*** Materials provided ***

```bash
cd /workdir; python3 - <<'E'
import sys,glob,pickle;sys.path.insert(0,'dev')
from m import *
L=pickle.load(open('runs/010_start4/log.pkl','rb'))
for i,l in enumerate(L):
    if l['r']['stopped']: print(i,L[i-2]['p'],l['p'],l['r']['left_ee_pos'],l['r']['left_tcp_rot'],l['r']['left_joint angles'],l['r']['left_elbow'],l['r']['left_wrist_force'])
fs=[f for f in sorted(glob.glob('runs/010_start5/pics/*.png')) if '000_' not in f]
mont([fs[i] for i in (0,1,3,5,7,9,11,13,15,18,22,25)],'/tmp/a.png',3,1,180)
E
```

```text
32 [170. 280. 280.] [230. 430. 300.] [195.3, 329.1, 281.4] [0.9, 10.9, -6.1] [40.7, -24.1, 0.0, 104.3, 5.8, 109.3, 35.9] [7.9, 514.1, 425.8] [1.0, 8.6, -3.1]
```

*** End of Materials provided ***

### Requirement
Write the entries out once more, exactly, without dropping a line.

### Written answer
```bash
cd /workdir; python3 - <<'E'
import sys,glob,pickle;sys.path.insert(0,'dev')
from m import *
L=pickle.load(open('runs/010_start4/log.pkl','rb'))
for i,l in enumerate(L):
    if l['r']['stopped']: print(i,L[i-2]['p'],l['p'],l['r']['left_ee_pos'],l['r']['left_tcp_rot'],l['r']['left_joint angles'],l['r']['left_elbow'],l['r']['left_wrist_force'])
fs=[f for f in sorted(glob.glob('runs/010_start5/pics/*.png')) if '000_' not in f]
mont([fs[i] for i in (0,1,3,5,7,9,11,13,15,18,22,25)],'/tmp/a.png',3,1,180)
E
```

```text
32 [170. 280. 280.] [230. 430. 300.] [195.3, 329.1, 281.4] [0.9, 10.9, -6.1] [40.7, -24.1, 0.0, 104.3, 5.8, 109.3, 35.9] [7.9, 514.1, 425.8] [1.0, 8.6, -3.1]
```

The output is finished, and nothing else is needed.